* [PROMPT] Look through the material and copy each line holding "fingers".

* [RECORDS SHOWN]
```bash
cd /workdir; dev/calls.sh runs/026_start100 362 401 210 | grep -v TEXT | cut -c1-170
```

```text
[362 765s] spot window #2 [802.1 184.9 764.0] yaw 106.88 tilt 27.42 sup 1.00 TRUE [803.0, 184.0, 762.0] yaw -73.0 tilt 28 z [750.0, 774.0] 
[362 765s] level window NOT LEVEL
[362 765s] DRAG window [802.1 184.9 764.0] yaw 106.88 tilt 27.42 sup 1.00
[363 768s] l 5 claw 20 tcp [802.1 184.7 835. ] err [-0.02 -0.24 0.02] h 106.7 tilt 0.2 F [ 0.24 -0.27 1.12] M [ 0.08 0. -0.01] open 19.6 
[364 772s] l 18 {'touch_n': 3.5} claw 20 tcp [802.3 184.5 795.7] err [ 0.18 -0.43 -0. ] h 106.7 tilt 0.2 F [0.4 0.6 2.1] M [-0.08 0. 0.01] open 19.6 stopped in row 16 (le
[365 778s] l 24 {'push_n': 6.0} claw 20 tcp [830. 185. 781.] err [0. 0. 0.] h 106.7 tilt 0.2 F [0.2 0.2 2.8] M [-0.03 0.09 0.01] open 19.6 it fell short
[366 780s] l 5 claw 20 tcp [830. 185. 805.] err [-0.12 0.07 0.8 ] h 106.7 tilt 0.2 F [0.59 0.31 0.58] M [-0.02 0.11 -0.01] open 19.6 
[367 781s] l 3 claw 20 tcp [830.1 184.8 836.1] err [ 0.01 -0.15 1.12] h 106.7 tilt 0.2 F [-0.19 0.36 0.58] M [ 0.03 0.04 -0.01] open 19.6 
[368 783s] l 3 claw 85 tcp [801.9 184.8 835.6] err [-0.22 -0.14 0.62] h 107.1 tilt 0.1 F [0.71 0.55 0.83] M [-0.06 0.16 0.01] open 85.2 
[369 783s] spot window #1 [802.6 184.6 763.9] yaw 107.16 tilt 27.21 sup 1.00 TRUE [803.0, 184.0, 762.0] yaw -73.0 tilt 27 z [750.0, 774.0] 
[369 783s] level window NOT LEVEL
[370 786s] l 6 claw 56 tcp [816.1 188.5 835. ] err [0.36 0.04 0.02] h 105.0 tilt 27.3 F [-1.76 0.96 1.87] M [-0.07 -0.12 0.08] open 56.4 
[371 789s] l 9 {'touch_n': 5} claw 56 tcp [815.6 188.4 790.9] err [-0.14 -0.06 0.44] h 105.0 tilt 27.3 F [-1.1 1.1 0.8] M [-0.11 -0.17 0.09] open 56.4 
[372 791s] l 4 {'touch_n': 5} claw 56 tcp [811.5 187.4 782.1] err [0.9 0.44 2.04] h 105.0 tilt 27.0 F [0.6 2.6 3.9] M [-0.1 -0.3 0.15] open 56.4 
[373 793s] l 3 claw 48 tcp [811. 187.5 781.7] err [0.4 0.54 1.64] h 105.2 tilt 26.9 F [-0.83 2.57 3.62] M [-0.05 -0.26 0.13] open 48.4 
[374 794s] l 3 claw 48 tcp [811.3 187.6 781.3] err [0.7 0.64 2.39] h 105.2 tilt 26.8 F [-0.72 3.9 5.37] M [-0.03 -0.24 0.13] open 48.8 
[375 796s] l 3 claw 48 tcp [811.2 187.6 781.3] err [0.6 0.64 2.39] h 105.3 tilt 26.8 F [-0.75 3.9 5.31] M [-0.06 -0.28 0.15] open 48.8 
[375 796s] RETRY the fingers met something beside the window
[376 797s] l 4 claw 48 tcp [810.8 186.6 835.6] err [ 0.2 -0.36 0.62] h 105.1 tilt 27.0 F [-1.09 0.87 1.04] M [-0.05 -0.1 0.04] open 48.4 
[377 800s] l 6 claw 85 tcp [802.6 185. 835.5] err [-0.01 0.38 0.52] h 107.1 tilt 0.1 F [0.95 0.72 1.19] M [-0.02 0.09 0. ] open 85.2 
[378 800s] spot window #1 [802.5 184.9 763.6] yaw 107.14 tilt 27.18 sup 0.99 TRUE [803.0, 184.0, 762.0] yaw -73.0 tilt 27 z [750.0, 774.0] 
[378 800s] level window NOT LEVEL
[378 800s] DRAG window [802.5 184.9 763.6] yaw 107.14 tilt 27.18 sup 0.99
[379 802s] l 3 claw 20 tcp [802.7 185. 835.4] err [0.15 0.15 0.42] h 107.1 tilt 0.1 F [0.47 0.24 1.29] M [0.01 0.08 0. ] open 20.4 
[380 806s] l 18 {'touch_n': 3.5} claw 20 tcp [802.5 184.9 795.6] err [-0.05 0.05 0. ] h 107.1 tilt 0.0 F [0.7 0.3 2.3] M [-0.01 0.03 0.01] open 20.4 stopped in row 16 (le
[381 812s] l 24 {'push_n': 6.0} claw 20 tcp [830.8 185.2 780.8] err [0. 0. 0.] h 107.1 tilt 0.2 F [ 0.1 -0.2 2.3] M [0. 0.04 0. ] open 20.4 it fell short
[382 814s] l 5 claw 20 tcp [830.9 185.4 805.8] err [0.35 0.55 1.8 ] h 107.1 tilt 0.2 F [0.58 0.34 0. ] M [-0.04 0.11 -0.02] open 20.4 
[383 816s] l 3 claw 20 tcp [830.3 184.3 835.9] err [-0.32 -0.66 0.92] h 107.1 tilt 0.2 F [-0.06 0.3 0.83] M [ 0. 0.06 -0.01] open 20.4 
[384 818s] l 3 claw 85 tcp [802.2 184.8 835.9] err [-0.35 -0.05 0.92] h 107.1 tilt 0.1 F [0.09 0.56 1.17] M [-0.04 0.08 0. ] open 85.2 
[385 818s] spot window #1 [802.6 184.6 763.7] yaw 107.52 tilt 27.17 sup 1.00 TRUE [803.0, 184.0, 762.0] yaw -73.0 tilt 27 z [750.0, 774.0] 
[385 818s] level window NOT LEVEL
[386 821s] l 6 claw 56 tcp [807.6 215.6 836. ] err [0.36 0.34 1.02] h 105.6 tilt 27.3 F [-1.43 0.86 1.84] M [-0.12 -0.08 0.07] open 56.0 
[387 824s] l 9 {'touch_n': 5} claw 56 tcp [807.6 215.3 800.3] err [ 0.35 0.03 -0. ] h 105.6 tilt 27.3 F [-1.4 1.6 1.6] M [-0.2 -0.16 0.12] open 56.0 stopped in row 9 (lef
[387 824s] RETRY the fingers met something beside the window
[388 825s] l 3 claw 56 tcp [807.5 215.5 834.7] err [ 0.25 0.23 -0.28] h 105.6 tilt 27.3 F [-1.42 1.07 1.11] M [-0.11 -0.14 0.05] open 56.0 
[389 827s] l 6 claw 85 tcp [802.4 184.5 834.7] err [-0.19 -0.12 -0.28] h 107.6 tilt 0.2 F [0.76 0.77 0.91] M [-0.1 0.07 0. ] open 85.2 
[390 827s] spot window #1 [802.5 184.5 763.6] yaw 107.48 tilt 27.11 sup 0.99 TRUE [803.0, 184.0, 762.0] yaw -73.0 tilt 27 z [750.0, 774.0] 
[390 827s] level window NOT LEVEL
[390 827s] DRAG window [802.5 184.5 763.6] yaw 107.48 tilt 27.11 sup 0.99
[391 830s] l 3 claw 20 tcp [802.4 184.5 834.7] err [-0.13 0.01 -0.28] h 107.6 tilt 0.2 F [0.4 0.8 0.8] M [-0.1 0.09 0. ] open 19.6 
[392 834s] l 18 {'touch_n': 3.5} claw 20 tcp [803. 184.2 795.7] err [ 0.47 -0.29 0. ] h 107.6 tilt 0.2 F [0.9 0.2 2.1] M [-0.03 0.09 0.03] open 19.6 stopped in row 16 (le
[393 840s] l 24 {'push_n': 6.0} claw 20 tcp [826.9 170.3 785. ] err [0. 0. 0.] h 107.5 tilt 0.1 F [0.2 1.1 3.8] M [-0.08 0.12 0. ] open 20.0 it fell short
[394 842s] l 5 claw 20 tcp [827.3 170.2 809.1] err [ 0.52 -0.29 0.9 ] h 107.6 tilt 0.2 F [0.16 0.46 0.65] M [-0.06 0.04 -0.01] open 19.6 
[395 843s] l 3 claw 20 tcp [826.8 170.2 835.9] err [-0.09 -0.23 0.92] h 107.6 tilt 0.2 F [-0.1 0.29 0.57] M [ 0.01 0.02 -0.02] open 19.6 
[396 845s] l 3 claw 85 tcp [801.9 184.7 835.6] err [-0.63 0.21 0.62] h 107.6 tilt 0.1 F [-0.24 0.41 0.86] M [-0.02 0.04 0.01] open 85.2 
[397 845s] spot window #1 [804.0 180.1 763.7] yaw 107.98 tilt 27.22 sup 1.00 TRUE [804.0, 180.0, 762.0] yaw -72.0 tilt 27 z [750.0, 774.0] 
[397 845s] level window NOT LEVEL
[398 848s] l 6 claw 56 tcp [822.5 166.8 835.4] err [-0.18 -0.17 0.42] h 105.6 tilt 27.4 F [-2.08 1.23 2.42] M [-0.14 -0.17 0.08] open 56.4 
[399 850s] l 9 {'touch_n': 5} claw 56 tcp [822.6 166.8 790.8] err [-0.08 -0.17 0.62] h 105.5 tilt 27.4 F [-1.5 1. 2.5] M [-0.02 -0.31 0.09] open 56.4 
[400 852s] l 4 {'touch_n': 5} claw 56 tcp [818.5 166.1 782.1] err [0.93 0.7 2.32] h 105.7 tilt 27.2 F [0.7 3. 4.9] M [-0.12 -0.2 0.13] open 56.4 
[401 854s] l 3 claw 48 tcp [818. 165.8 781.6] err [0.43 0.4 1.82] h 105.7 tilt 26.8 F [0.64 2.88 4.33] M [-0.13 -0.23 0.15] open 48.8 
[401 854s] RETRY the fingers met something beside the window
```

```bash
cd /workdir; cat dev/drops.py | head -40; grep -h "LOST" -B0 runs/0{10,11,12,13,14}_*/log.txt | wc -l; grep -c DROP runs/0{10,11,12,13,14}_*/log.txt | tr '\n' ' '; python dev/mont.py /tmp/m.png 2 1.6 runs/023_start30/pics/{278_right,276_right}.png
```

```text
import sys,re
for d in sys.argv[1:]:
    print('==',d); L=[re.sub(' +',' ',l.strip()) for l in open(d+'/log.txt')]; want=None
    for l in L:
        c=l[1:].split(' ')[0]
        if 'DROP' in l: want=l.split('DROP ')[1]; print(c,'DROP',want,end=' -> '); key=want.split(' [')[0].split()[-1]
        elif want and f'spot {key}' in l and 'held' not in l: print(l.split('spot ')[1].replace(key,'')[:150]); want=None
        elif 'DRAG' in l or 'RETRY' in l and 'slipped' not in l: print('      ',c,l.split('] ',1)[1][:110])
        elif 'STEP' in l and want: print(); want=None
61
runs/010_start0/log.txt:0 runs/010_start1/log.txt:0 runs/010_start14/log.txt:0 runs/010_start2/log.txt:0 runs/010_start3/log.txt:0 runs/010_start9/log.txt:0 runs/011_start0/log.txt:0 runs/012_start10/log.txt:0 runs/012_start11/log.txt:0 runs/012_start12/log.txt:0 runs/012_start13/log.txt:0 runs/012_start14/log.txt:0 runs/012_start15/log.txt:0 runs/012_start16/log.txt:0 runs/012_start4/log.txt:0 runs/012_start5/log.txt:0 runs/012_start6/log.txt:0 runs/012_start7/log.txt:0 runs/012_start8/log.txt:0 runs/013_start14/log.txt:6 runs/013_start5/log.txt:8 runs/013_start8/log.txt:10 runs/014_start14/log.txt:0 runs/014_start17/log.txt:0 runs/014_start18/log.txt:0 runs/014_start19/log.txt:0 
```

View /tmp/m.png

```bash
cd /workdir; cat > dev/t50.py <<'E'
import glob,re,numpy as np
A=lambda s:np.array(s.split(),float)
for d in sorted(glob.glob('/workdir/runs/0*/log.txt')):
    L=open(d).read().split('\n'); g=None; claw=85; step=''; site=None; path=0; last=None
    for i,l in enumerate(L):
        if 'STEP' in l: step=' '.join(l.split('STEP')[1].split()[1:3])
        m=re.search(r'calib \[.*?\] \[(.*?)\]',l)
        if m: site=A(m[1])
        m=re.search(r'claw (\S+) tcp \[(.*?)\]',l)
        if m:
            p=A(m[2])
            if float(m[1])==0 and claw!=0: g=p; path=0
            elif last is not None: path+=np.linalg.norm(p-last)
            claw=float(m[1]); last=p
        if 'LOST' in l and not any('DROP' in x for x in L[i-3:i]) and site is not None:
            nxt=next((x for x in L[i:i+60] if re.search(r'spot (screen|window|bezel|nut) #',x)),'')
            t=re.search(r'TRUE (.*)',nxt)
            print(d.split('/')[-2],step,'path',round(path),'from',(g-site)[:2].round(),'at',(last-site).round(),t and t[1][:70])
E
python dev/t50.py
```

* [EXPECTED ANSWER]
[375 796s] RETRY the fingers met something beside the window
[387 824s] RETRY the fingers met something beside the window
[401 854s] RETRY the fingers met something beside the window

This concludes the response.